Wills and Estate Plans

Estate plans aren’t just for rich people. Despite the fact that an estate plan is simply a legal plan defining what to do with you and your property in case your are incapacitated, the myth persists that the only people who need them are the wealthy. 

In the real world, where the wealthy are not the only people who own cars, homes, jewelry, or even financial investments, estate plans are as important for everyday people as anyone else.

What is an estate plan?

An estate plan is a set of legal instructions for what to do with your estate in the case that you can no longer express your desires, and the word “estate” simply refers to anything that you own. One common misunderstanding is that you don’t need to be dead in order for an estate plan to activate. As long as you are incapacitated to the point that you cannot communicate, you need an estate plan to speak for you. 

For example, if you got in a car wreck and were not able to speak, your estate plan would clarify to the doctors who could decide how you want to be treated, and it could allow someone to access any funds that may be required for your treatment. Or, in the event of your death, you estate plan would express to whom you want your assets to go. This can be especially important if you separated from a spouse without legally divorcing them, as the default rule in the state of Alabama is for all of your possessions to go to your spouse. Many people who have not taken this precaution find that someone they have not seen in twenty years is legally entitled to all that they own, and their actual family and loved ones are left with nothing.

What is the difference between an estate plan and a will?

People commonly confused estate plans and wills, and they aren’t entirely wrong to do so. A will is simply one ingredient of an estate plan. It dictates what will be done with your possessions after you die. The only difference between a will and an estate plan is that “estate plan” is a blanket plan for multiple different documents, each of which address different aspects of your estate.

So what are the different parts of an estate plan?

Will: The most commonly known part of an estate plan is a will. As discussed previously, it simply dictates what should be done with your possessions after you die. Do you want that old family heirloom to go to your brother or to your son? Do you want your late mother’s jewelry to go to your daughter or you 

Power of Attorney: Power of Attorney is a phrase used to refer to the ability of a person to handle your finances for you in certain situations. For example, if you are bedridden and have to take money out of your bank account, how would you do it? You cannot go to the bank yourself, and yet the bank will not give money from your account to anyone other than you. The solution is to have a power of attorney which gives a specific person, such as a spouse or a relative, the ability handle your finances and business related tasks for you. In another situation, maybe you are in a coma or are unable to communicate, but your bank account must be accessed to pay a mortgage, a car payment, or hospital bills. For this, you would need to give someone in your life the power of attorney to do so. 

Healthcare Directive: A healthcare directive is a legal document which gives the ability to make decisions about your medical treatment in the case that you are not able to. For example, if you get in car crash and are thrown into a coma, there are actually many important questions regarding your treatment that doctors need to have answered in order to treat you appropriately. Who will answer those questions for them? Your healthcare directive will express your opinions for you, and it will give the authority to a single person to answer questions which are not addressed in the document itself.

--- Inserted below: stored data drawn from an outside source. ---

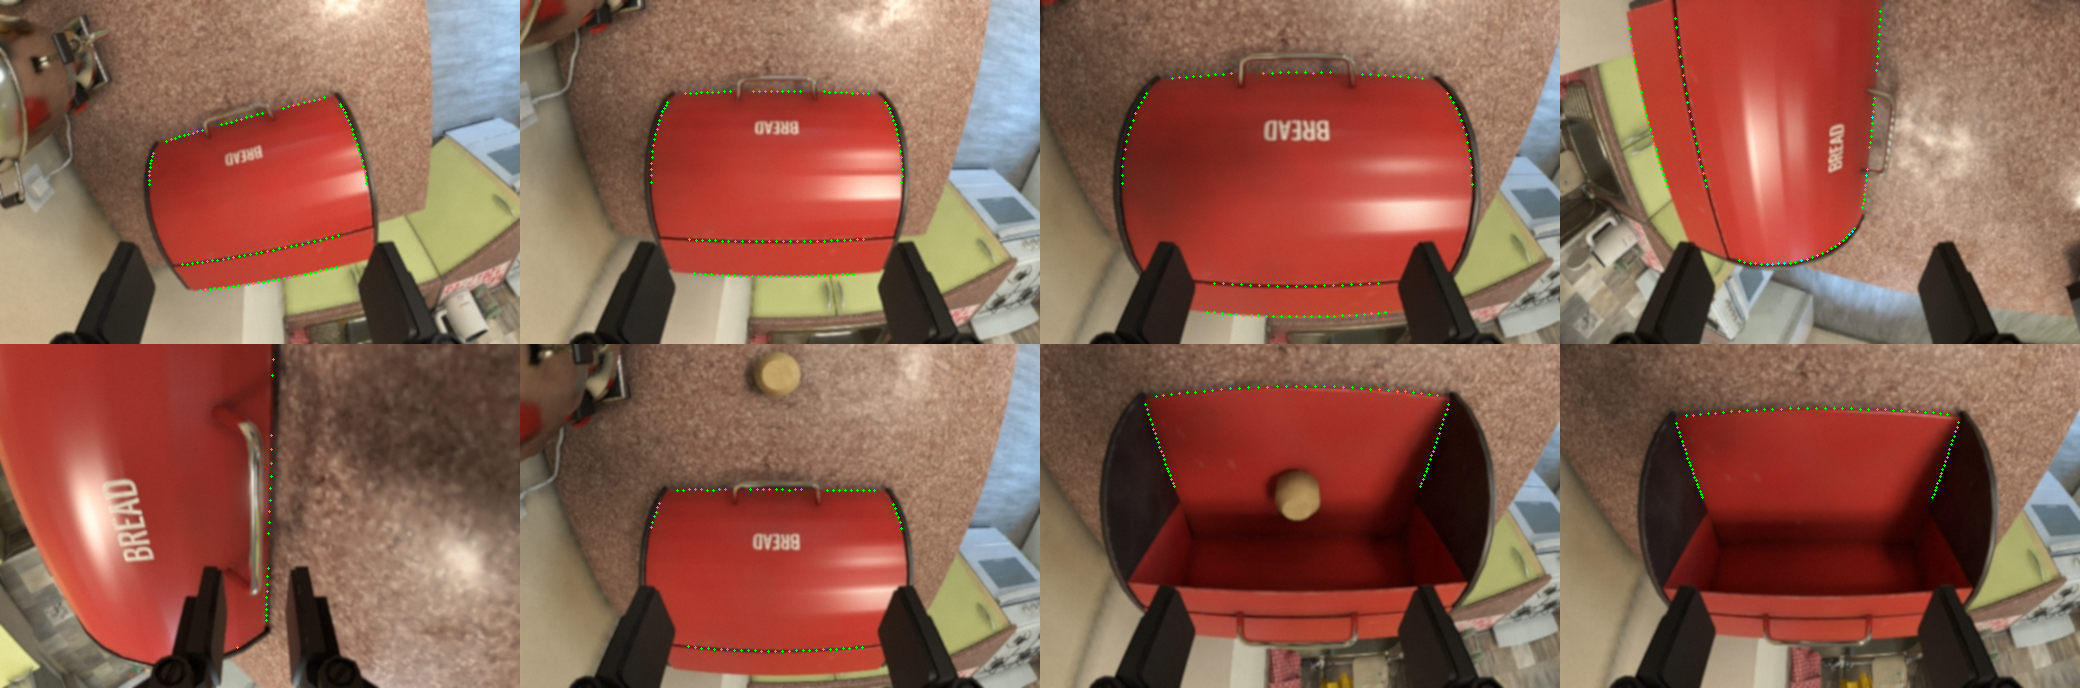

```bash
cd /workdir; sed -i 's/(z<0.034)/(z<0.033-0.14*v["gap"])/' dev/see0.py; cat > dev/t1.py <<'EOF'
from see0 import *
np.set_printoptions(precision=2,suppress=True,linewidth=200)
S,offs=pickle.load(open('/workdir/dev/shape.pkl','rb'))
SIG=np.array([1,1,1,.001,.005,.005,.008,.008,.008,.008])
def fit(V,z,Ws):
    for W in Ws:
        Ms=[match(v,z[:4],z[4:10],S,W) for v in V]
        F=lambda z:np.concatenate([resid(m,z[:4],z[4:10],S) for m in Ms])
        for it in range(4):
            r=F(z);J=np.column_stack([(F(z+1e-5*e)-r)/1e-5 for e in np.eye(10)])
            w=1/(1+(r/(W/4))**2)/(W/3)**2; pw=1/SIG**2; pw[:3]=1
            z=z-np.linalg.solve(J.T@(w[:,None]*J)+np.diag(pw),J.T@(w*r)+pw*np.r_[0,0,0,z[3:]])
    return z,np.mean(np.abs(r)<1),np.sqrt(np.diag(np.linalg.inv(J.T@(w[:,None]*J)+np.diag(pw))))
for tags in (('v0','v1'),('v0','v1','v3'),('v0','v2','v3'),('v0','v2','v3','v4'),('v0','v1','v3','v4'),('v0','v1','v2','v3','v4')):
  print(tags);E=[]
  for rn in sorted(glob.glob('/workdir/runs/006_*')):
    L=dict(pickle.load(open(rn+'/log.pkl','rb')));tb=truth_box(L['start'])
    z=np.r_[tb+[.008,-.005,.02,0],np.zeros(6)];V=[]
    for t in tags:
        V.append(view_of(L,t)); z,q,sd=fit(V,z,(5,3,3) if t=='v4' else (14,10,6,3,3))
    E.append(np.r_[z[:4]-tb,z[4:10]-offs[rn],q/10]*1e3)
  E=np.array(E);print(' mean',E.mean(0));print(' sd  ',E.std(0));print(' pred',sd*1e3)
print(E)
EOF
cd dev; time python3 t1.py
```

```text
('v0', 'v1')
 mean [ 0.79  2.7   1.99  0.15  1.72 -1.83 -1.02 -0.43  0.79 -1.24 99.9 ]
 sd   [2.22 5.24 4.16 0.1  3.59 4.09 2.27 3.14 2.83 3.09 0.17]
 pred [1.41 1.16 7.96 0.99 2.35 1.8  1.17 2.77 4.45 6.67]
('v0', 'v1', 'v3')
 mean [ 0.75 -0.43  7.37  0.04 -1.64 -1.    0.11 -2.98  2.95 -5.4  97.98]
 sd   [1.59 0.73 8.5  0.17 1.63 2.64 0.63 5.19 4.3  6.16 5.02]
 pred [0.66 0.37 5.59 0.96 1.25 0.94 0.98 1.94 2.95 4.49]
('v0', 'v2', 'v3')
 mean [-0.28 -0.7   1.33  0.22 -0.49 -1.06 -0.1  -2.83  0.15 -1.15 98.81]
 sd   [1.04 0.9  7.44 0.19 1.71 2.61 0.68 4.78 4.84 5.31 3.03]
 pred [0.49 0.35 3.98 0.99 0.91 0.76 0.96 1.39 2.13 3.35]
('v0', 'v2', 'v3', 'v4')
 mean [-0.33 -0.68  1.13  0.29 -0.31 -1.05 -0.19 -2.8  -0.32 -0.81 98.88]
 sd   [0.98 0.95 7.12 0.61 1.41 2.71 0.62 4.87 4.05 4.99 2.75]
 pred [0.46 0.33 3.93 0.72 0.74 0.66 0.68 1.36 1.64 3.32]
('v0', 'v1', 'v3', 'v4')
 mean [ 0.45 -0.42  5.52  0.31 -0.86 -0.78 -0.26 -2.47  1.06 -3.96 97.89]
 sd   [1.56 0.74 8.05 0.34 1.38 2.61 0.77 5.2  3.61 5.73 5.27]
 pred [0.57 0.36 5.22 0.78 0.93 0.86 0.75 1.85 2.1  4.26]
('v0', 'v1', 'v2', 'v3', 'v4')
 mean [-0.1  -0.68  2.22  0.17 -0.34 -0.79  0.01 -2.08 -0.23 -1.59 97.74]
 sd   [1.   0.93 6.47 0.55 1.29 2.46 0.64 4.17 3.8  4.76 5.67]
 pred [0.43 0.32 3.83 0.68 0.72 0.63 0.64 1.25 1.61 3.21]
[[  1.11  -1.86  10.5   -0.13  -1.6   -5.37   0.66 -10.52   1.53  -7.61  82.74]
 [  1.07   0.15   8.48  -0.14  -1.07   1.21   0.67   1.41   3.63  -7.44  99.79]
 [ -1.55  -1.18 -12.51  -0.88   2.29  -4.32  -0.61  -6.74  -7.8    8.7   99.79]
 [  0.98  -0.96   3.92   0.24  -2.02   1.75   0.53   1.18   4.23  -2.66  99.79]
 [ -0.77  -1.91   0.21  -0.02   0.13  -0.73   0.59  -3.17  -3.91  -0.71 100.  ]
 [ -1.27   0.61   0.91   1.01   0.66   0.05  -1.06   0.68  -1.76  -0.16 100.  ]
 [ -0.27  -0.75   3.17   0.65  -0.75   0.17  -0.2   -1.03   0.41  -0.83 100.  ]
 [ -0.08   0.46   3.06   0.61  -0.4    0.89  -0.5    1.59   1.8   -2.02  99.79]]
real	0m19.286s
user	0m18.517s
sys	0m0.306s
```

What is the advantage of having an estate plan?

The advantage of making an estate plan lies in the fact that our lives almost never look the way that the law thinks they look. If you die or are injured and do not have a will, then the law of the state you live in will choose what to do with your car, your home, or any family heirlooms. In most cases, that means they will go to your closing living relative. This could be your spouse, your parents, your siblings, children, cousins, or an aunt or uncle. In countless life circumstances, these people could be the furthest thing from who you would want to keep everything you own after you die, or decide whether or not to keep you alive in a coma. You could be legally married to someone from whom you have long since separated. You could be estranged from your immediate family, or simply want a close friend to make those decisions over anyone else. Without an estate plan, none of these desires could be expressed.

If estate plans are so important, why does’t everyone have them?

The short answer is: many people do. But those who don’t think to themselves, “I don’t have anything that I care too much about anyway, so I don’t care where it goes when I die.” About this, individuals are often wrong. 

It is as easy to forget that there are things we own which mean the world to us as it is to neglect the fact that things which seem totally mundane have significant value. It could be a family heirloom that was handed down from your grandparents. It could even be your car or your home, which you have gotten so used to that you forgot that they even needed to be dealt with after your death. 

No matter what it is, it almost always is the case that you own things which are valuable, which you care about, and which you would prefer go to the right person upon your death. The tendency to neglect some of the most important parts about our lives because we are caught up.